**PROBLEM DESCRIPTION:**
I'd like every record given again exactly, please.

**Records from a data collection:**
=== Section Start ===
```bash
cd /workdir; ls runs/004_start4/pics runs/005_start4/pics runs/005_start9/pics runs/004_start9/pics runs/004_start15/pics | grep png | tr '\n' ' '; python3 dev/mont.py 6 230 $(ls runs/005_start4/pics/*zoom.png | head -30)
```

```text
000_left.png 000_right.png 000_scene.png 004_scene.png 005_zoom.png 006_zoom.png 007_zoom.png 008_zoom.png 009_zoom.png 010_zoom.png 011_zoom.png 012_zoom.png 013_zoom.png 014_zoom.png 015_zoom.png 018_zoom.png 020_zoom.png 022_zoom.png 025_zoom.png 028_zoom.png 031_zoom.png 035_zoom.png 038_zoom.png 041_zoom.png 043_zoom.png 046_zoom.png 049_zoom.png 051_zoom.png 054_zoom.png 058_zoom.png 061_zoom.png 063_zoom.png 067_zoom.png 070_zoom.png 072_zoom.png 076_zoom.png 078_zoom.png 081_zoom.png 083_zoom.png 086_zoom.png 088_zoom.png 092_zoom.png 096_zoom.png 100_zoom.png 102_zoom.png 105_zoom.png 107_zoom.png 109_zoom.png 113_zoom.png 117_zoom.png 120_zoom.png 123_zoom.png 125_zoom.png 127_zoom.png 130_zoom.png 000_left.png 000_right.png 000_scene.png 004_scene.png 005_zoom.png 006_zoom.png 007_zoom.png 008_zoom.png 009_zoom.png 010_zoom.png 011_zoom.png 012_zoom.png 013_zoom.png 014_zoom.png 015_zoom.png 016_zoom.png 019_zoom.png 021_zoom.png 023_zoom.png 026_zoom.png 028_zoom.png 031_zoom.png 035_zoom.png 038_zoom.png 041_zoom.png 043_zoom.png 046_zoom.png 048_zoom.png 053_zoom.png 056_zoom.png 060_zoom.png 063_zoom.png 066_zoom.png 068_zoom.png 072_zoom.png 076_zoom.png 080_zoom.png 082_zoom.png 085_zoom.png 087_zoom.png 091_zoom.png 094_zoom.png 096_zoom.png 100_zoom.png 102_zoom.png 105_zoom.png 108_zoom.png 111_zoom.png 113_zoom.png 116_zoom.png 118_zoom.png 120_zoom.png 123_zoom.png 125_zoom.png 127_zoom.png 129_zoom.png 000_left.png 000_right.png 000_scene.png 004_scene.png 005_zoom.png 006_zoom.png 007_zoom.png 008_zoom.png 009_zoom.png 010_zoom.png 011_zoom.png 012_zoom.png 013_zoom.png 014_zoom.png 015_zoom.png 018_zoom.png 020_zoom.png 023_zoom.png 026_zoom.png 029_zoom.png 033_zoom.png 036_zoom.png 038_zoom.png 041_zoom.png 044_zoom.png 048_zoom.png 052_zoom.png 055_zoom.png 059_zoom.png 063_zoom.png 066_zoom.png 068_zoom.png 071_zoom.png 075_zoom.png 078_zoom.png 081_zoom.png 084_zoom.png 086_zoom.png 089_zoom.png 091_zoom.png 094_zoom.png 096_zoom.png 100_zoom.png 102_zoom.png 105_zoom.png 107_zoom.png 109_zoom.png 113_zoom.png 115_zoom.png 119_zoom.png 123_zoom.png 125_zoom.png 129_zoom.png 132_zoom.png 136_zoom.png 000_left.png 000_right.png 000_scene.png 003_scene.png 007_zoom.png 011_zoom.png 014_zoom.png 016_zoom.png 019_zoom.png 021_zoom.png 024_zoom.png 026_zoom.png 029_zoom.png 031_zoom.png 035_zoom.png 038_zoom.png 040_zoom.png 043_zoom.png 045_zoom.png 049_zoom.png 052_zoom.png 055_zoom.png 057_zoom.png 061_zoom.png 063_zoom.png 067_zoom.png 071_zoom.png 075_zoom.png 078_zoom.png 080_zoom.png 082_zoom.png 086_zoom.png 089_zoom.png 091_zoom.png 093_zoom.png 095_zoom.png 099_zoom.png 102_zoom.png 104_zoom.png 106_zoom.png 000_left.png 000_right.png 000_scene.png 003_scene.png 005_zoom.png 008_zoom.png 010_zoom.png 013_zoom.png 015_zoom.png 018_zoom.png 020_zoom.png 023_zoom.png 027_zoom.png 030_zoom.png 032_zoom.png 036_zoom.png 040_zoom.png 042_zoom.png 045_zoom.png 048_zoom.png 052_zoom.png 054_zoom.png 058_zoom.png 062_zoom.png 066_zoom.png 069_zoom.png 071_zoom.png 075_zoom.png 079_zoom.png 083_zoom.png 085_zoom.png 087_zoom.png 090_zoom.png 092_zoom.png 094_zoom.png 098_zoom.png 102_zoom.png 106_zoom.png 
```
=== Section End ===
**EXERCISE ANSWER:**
```bash
cd /workdir; ls runs/004_start4/pics runs/005_start4/pics runs/005_start9/pics runs/004_start9/pics runs/004_start15/pics | grep png | tr '\n' ' '; python3 dev/mont.py 6 230 $(ls runs/005_start4/pics/*zoom.png | head -30)
```

```text
000_left.png 000_right.png 000_scene.png 004_scene.png 005_zoom.png 006_zoom.png 007_zoom.png 008_zoom.png 009_zoom.png 010_zoom.png 011_zoom.png 012_zoom.png 013_zoom.png 014_zoom.png 015_zoom.png 018_zoom.png 020_zoom.png 022_zoom.png 025_zoom.png 028_zoom.png 031_zoom.png 035_zoom.png 038_zoom.png 041_zoom.png 043_zoom.png 046_zoom.png 049_zoom.png 051_zoom.png 054_zoom.png 058_zoom.png 061_zoom.png 063_zoom.png 067_zoom.png 070_zoom.png 072_zoom.png 076_zoom.png 078_zoom.png 081_zoom.png 083_zoom.png 086_zoom.png 088_zoom.png 092_zoom.png 096_zoom.png 100_zoom.png 102_zoom.png 105_zoom.png 107_zoom.png 109_zoom.png 113_zoom.png 117_zoom.png 120_zoom.png 123_zoom.png 125_zoom.png 127_zoom.png 130_zoom.png 000_left.png 000_right.png 000_scene.png 004_scene.png 005_zoom.png 006_zoom.png 007_zoom.png 008_zoom.png 009_zoom.png 010_zoom.png 011_zoom.png 012_zoom.png 013_zoom.png 014_zoom.png 015_zoom.png 016_zoom.png 019_zoom.png 021_zoom.png 023_zoom.png 026_zoom.png 028_zoom.png 031_zoom.png 035_zoom.png 038_zoom.png 041_zoom.png 043_zoom.png 046_zoom.png 048_zoom.png 053_zoom.png 056_zoom.png 060_zoom.png 063_zoom.png 066_zoom.png 068_zoom.png 072_zoom.png 076_zoom.png 080_zoom.png 082_zoom.png 085_zoom.png 087_zoom.png 091_zoom.png 094_zoom.png 096_zoom.png 100_zoom.png 102_zoom.png 105_zoom.png 108_zoom.png 111_zoom.png 113_zoom.png 116_zoom.png 118_zoom.png 120_zoom.png 123_zoom.png 125_zoom.png 127_zoom.png 129_zoom.png 000_left.png 000_right.png 000_scene.png 004_scene.png 005_zoom.png 006_zoom.png 007_zoom.png 008_zoom.png 009_zoom.png 010_zoom.png 011_zoom.png 012_zoom.png 013_zoom.png 014_zoom.png 015_zoom.png 018_zoom.png 020_zoom.png 023_zoom.png 026_zoom.png 029_zoom.png 033_zoom.png 036_zoom.png 038_zoom.png 041_zoom.png 044_zoom.png 048_zoom.png 052_zoom.png 055_zoom.png 059_zoom.png 063_zoom.png 066_zoom.png 068_zoom.png 071_zoom.png 075_zoom.png 078_zoom.png 081_zoom.png 084_zoom.png 086_zoom.png 089_zoom.png 091_zoom.png 094_zoom.png 096_zoom.png 100_zoom.png 102_zoom.png 105_zoom.png 107_zoom.png 109_zoom.png 113_zoom.png 115_zoom.png 119_zoom.png 123_zoom.png 125_zoom.png 129_zoom.png 132_zoom.png 136_zoom.png 000_left.png 000_right.png 000_scene.png 003_scene.png 007_zoom.png 011_zoom.png 014_zoom.png 016_zoom.png 019_zoom.png 021_zoom.png 024_zoom.png 026_zoom.png 029_zoom.png 031_zoom.png 035_zoom.png 038_zoom.png 040_zoom.png 043_zoom.png 045_zoom.png 049_zoom.png 052_zoom.png 055_zoom.png 057_zoom.png 061_zoom.png 063_zoom.png 067_zoom.png 071_zoom.png 075_zoom.png 078_zoom.png 080_zoom.png 082_zoom.png 086_zoom.png 089_zoom.png 091_zoom.png 093_zoom.png 095_zoom.png 099_zoom.png 102_zoom.png 104_zoom.png 106_zoom.png 000_left.png 000_right.png 000_scene.png 003_scene.png 005_zoom.png 008_zoom.png 010_zoom.png 013_zoom.png 015_zoom.png 018_zoom.png 020_zoom.png 023_zoom.png 027_zoom.png 030_zoom.png 032_zoom.png 036_zoom.png 040_zoom.png 042_zoom.png 045_zoom.png 048_zoom.png 052_zoom.png 054_zoom.png 058_zoom.png 062_zoom.png 066_zoom.png 069_zoom.png 071_zoom.png 075_zoom.png 079_zoom.png 083_zoom.png 085_zoom.png 087_zoom.png 090_zoom.png 092_zoom.png 094_zoom.png 098_zoom.png 102_zoom.png 106_zoom.png 
```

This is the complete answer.